Numa tarde desse mês corrente fui em visita ao meu amigo Seu Mané.

Ele, com sua paciência desmedida remendava a cerca de tela já bem antiga. Pacienciosamente, assentado nos seus calcanhares. Fechava os furos que um bando de capivaras havia feito.

Aquela tarefa já durava mais de quatro longas horas. Mas pra ele o tempo não tinha medida. A paciência era sua maior virtude.

Depois de esperar alguns minutos consegui palrar com ele. Ele não tinha pressa. Sentimento que acabou me contaminando.

Uma vez na sua cozinha. Onde fumegava na trempe do fogão a lenha um bule de café.

Eu e ele proseamos.

“Seu Mané. Há tempos não o vejo. Como vai? E a saúde? Vai de bem a melhor? E seus filhos? Já lhe deram netos? Onde eles estão?”

Ele, puxando um paiero apagado. Já havia deixado de pitar fazia um bom tempo. Explicou-me, com aquela vozinha meio fanha, entre dentes que quase não tinha mais: “olha meu amigo. Deveras. Há muito que vosmecê num aparece. Tá sumido num sumidouro. Onde tem andado? Minha saúde vai de bem a mais mió. Se piorar piora. Meus fio se debandaro. Num sei onde eles estão. Se tenho neto num sei. Eles nunca me visitaro. Nem eu a eles. Tá claro na escuridão. Agora, no presente tempo. Vô indo onde num sei. Se vorto, se fico. num interessa a ninguém. E vosmecê? O que tem feito?”

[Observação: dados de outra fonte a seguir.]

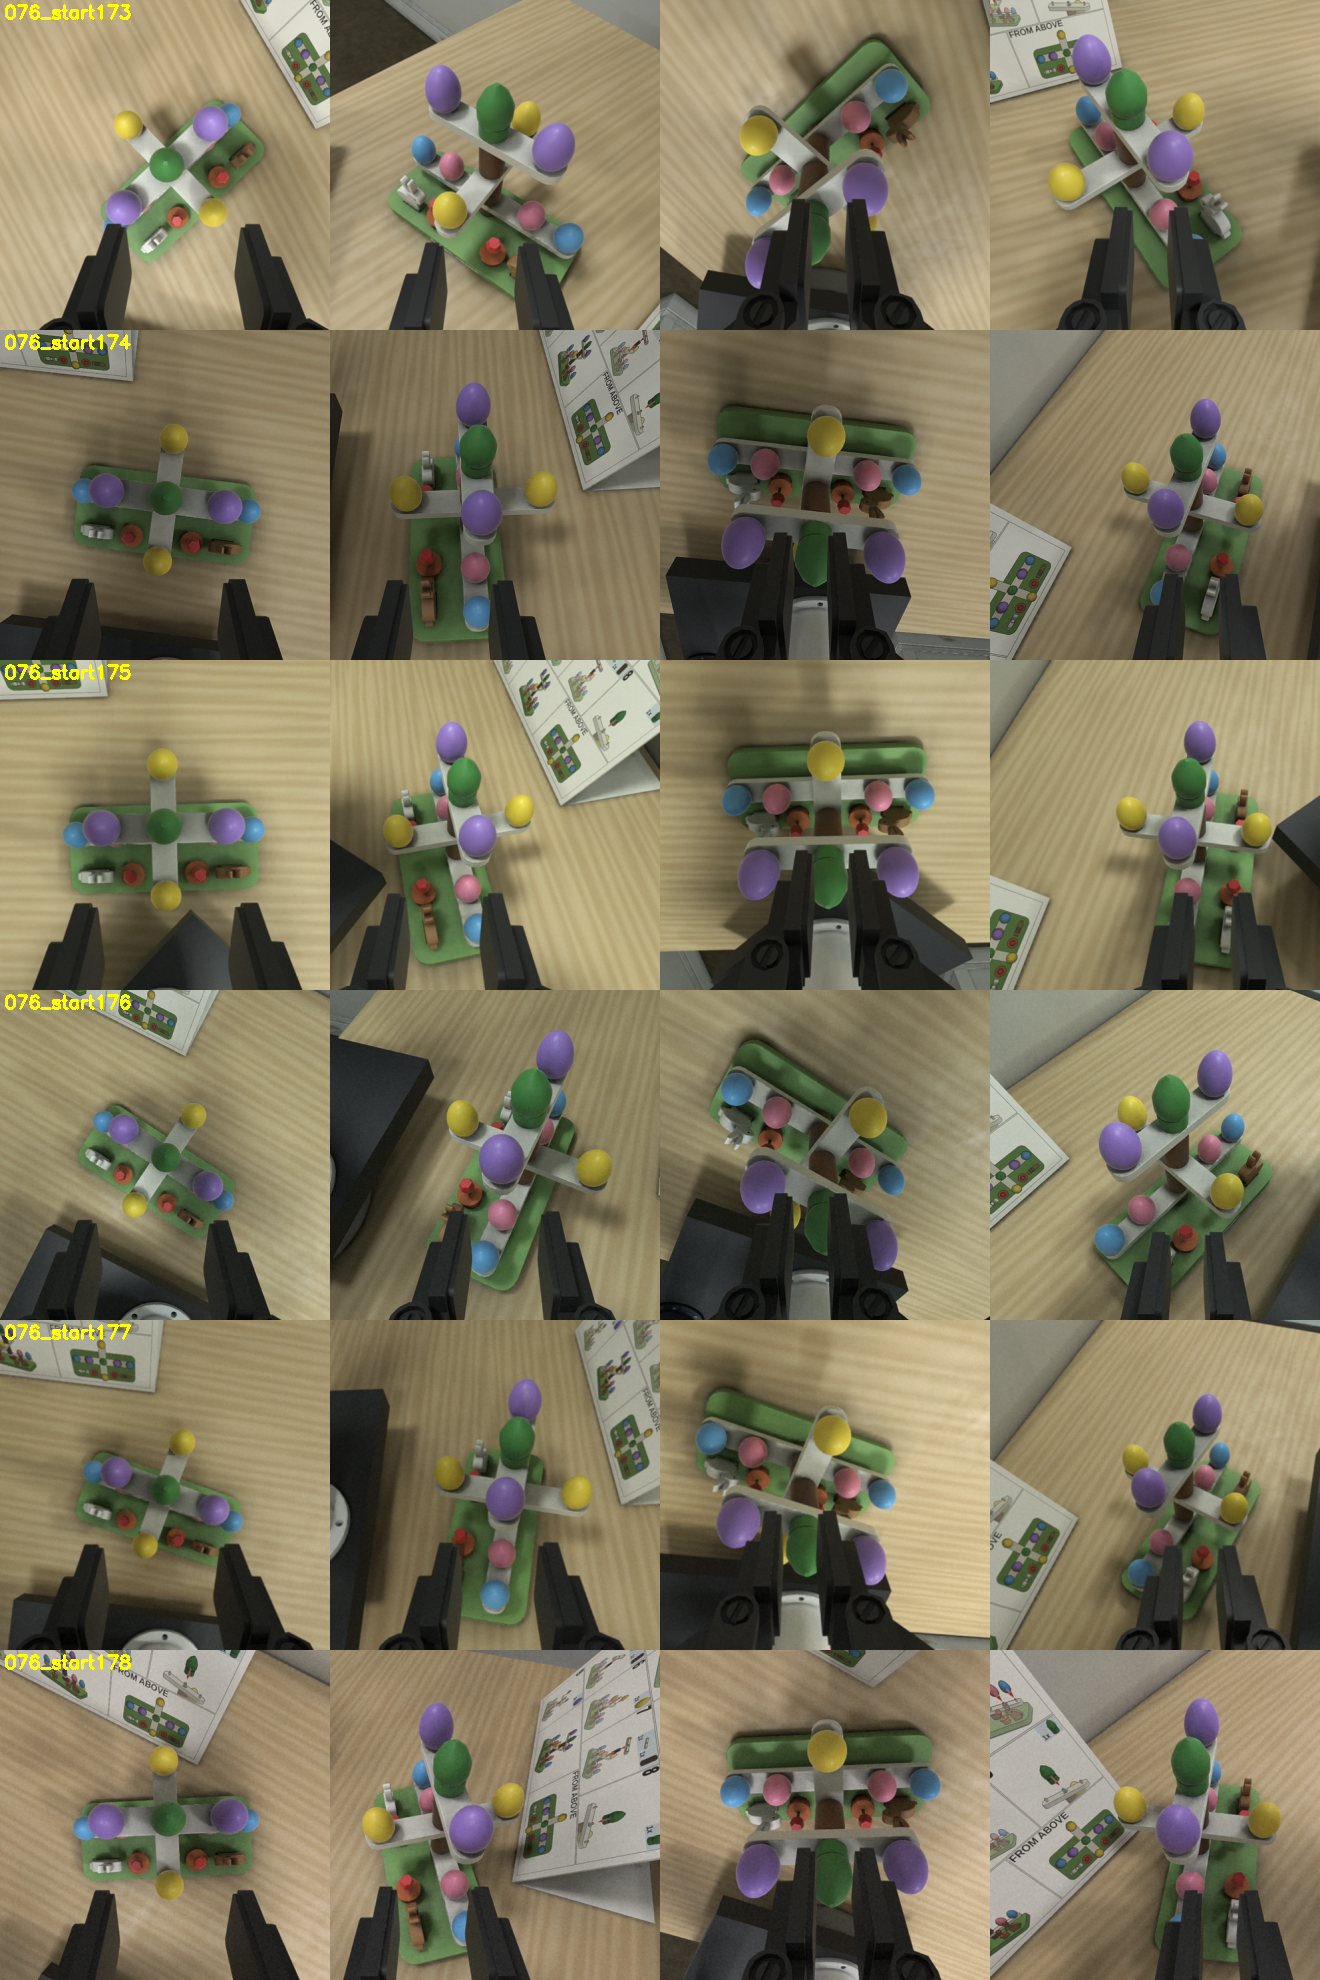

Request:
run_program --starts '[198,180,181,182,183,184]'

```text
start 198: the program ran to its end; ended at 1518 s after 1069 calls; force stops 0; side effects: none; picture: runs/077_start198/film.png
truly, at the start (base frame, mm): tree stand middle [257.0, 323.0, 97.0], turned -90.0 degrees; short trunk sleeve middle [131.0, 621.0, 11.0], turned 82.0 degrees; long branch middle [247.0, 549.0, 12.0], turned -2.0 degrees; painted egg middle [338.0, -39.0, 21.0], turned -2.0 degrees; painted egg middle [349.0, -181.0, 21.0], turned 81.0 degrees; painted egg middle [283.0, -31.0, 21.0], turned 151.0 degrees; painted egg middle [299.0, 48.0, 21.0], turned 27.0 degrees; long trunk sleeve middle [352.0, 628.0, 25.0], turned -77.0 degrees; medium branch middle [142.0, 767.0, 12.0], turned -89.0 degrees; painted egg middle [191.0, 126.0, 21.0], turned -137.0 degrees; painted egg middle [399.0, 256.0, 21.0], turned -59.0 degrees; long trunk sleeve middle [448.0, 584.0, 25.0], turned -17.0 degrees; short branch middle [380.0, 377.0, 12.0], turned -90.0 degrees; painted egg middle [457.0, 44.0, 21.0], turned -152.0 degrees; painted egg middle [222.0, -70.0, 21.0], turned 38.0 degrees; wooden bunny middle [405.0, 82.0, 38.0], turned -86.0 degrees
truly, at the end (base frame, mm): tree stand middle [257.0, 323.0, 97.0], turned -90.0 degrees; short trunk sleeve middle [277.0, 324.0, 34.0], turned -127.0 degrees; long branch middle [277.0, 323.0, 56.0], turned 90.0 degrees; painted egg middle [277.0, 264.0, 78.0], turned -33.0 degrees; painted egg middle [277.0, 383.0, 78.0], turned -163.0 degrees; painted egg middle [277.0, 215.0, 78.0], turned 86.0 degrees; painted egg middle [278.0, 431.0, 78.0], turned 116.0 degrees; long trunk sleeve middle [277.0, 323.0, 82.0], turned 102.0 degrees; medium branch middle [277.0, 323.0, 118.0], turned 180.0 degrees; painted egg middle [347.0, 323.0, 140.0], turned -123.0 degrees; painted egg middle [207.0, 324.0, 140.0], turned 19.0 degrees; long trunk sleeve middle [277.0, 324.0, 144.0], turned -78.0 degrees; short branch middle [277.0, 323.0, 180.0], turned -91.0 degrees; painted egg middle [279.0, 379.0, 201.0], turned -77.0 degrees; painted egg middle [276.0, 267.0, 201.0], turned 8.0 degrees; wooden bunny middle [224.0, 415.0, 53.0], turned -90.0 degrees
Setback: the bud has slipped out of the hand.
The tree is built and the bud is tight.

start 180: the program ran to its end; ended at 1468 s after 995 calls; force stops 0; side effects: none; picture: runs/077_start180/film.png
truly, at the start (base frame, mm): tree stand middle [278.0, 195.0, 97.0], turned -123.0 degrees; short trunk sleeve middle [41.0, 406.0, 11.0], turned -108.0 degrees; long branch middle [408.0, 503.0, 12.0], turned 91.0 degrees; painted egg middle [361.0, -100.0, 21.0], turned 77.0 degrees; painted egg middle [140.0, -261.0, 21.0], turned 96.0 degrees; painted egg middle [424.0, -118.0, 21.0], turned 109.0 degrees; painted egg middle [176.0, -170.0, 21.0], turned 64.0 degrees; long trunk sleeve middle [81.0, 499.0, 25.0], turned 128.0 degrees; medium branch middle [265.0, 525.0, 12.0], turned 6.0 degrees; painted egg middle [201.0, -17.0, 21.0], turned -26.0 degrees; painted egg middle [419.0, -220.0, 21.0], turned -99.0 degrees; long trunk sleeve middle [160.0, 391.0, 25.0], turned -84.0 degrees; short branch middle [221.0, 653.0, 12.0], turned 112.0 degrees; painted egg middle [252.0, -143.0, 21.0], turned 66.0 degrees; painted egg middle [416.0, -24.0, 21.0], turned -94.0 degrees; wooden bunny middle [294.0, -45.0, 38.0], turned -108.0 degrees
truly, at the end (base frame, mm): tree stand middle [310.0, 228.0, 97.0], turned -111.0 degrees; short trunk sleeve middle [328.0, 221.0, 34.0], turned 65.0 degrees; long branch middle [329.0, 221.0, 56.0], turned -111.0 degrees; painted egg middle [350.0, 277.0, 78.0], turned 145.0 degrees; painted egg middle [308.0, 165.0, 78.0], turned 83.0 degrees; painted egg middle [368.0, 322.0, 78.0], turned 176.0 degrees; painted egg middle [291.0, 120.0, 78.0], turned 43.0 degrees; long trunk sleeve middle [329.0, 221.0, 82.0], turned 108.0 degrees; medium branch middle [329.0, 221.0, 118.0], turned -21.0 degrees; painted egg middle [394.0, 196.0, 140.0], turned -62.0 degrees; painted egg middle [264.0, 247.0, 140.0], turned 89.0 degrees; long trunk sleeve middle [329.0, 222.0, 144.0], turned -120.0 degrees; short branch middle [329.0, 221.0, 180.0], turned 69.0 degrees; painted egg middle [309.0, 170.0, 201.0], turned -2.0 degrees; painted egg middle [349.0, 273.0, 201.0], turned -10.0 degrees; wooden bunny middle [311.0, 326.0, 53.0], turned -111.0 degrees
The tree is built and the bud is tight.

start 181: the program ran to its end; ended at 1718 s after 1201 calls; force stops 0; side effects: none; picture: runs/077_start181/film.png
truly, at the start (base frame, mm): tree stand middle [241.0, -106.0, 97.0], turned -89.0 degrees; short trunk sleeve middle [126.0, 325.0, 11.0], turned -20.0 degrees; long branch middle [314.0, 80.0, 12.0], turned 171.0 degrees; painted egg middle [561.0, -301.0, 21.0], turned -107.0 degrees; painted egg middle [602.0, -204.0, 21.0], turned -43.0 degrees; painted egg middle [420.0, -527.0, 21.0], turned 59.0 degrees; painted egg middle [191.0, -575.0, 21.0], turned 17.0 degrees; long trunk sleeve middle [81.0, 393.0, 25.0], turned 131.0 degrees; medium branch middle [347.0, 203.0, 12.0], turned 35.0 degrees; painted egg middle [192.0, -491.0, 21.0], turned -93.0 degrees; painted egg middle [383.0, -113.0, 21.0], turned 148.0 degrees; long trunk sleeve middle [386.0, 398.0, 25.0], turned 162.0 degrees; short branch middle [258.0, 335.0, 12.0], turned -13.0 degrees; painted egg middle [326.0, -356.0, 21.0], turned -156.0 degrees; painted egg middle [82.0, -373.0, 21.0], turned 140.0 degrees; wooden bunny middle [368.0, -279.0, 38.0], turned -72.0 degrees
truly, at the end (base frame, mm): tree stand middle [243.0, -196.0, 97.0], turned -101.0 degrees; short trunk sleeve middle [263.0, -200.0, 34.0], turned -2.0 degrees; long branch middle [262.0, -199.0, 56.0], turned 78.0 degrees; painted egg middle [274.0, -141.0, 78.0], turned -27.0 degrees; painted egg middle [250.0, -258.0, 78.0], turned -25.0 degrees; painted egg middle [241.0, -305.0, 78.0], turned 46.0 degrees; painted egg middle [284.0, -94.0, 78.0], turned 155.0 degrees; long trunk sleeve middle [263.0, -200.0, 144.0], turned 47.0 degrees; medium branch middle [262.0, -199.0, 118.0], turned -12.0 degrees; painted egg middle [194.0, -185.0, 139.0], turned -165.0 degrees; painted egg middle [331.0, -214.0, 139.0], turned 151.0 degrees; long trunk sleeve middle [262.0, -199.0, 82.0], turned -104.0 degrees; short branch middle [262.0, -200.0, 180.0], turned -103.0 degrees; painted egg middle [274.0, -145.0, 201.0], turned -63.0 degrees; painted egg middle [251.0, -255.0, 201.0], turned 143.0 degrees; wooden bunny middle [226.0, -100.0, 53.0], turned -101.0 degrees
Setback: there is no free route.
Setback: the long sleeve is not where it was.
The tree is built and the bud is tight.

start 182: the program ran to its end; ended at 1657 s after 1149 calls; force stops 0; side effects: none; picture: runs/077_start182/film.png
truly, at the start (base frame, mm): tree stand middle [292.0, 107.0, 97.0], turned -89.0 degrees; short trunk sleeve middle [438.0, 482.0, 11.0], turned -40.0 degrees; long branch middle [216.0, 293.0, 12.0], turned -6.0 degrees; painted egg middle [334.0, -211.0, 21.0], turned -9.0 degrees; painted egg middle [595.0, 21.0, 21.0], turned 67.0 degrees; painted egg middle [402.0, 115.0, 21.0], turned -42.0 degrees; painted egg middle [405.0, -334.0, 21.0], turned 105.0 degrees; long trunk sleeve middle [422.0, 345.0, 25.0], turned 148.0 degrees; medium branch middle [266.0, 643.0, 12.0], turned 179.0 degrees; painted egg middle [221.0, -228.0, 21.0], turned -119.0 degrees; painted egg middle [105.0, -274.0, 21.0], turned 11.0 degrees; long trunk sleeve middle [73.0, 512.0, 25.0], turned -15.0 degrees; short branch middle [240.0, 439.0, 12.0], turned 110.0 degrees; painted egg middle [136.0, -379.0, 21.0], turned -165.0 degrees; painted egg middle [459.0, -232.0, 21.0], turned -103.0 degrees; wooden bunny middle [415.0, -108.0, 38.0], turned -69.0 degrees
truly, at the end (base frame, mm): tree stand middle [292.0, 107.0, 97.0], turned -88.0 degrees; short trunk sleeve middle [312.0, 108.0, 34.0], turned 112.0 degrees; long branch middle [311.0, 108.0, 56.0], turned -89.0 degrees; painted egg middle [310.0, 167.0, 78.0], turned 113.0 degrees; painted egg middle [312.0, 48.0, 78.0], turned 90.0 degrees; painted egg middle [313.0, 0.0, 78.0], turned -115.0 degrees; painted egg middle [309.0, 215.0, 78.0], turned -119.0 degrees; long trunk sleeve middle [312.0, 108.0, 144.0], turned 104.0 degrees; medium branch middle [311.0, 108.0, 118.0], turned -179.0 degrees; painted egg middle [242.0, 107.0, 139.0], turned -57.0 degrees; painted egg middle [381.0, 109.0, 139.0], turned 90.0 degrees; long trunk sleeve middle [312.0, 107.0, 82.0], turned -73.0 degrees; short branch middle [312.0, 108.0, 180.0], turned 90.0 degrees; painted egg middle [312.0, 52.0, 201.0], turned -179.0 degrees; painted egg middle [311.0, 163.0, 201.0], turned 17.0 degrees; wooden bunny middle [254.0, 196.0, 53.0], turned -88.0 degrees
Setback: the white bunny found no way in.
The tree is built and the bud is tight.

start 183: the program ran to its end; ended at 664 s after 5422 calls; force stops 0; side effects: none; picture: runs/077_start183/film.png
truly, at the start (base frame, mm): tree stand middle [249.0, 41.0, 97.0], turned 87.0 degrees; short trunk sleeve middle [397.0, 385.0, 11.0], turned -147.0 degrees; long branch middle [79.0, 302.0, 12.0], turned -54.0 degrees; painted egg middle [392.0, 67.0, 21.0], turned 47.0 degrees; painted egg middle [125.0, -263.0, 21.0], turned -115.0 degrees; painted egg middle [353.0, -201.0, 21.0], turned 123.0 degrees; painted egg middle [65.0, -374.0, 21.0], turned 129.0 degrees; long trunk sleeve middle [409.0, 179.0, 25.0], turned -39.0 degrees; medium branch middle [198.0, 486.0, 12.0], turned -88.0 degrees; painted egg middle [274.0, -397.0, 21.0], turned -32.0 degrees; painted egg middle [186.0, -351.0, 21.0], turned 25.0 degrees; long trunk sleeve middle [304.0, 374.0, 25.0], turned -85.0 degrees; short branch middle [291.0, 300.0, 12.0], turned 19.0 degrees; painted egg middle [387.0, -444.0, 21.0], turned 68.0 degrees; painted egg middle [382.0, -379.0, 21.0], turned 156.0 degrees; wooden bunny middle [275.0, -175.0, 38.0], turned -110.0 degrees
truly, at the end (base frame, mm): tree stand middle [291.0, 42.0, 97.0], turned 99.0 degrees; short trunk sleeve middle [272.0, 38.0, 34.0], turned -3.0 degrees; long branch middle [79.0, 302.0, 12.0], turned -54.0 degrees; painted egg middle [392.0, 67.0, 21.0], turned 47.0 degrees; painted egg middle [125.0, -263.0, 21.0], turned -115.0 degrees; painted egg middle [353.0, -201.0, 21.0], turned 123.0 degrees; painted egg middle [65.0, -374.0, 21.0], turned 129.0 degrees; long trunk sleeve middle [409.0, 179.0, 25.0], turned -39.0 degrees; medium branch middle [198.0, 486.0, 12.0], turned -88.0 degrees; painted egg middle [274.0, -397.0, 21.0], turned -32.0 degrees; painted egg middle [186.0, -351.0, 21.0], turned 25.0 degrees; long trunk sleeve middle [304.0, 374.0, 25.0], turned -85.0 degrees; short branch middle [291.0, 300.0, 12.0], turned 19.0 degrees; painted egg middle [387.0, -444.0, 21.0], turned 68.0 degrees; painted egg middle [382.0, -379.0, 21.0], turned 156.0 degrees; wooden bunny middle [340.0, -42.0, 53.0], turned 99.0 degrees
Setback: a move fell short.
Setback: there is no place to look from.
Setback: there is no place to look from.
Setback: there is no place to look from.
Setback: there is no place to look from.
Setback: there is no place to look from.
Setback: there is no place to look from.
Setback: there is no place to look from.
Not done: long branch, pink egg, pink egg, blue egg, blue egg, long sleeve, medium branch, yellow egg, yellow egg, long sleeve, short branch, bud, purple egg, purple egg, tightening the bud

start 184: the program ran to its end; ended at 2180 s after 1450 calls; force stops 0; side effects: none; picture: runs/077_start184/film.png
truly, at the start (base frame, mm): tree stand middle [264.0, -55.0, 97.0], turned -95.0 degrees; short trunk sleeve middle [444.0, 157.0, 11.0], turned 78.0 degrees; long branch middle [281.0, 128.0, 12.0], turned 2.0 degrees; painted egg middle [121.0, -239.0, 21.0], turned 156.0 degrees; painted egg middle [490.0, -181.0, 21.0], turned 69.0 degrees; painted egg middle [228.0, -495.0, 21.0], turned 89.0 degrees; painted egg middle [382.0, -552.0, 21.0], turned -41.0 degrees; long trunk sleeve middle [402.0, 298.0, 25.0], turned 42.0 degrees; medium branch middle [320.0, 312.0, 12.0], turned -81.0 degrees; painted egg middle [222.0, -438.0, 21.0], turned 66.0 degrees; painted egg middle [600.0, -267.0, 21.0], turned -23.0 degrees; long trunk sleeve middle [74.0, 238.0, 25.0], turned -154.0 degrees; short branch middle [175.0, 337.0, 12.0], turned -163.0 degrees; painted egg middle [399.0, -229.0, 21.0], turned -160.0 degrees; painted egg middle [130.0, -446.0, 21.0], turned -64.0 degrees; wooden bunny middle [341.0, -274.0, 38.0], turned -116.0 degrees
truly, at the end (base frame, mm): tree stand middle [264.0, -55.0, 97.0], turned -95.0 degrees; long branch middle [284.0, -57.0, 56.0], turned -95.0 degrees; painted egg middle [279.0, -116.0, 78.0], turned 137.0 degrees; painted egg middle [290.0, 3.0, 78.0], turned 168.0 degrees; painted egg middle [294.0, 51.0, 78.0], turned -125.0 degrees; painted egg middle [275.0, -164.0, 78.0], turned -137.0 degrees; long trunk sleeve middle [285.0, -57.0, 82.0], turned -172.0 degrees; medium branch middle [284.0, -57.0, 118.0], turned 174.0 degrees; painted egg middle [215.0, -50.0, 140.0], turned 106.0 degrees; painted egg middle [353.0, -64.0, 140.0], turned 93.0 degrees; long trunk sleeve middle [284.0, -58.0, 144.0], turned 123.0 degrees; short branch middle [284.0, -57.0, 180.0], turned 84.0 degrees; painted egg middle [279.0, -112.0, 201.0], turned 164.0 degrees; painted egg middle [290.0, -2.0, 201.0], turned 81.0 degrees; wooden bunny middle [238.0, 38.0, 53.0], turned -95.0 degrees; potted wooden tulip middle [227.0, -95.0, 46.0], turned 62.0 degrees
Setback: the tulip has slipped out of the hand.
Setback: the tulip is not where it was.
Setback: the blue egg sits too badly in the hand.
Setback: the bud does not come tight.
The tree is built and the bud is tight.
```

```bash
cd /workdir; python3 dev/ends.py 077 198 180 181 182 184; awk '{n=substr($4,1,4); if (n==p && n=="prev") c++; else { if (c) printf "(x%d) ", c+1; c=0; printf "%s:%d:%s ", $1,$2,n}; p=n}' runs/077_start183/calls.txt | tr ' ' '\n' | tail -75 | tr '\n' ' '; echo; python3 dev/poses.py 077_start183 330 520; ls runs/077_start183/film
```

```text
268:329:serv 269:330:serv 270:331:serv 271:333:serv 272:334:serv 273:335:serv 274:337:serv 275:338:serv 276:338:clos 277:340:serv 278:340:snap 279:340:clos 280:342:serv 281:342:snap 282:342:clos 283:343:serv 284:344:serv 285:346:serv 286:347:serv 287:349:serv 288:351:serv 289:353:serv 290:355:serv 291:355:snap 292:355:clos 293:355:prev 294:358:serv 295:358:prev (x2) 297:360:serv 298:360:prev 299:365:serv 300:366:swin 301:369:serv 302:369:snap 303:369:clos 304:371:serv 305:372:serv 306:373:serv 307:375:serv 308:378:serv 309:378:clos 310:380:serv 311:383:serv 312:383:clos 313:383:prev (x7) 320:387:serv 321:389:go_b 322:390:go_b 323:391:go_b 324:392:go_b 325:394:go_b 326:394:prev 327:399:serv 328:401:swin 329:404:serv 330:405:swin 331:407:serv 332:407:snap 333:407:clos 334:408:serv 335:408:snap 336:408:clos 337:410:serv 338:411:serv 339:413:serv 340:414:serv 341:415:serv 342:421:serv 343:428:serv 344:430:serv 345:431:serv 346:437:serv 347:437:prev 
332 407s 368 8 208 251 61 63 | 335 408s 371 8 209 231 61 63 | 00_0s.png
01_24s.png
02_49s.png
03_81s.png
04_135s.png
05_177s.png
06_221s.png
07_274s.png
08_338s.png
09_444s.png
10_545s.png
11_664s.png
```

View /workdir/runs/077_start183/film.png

Pra num fazer desfeita a ele continuei a prosa. Boa, se quer mesmo saber.

“Estou por ai mesmo. Dando murro na desgraceira toda em que anda nosso pais. A quebradeira urra por todas as partes. O comércio, se vende, não recebe. Mais se paga do que se ganha. Fiado só na conta do Abreu. Se não pagar, nem eu. Assim vamos vivendo. Aos trancos nos equilibrando na corda bamba. Até cair onde só Deus sabe. Ah! Já ia me esquecendo de perguntar. Agorinha mesmo o vi plantando umas sementinhas de não sei o que. Pra mim não é de alface. Nem de cenoura. O que será”?

Seu Mané. Com a calma e paciência que lhes são peculiares. Respondeu-me num muxoxo misturado a um sorriso na sua banguelice desdentada: “ah! Tô plantando uma coisinha que tá em farta nesse mundão de tanta pressa. É umas sementinhas de uma tal verdurinha novinha que discurbri agorinha memo. Quero vê, com meus oinhos discrentes, se as tais sementitinhas de paciência vão vingá”.

E num é que um mês depois brotou da terra umas verdurinhas esquisitinhas. Sabem qual o nome delas? Paciência. Nunca vi coisa tão difícil de lidar.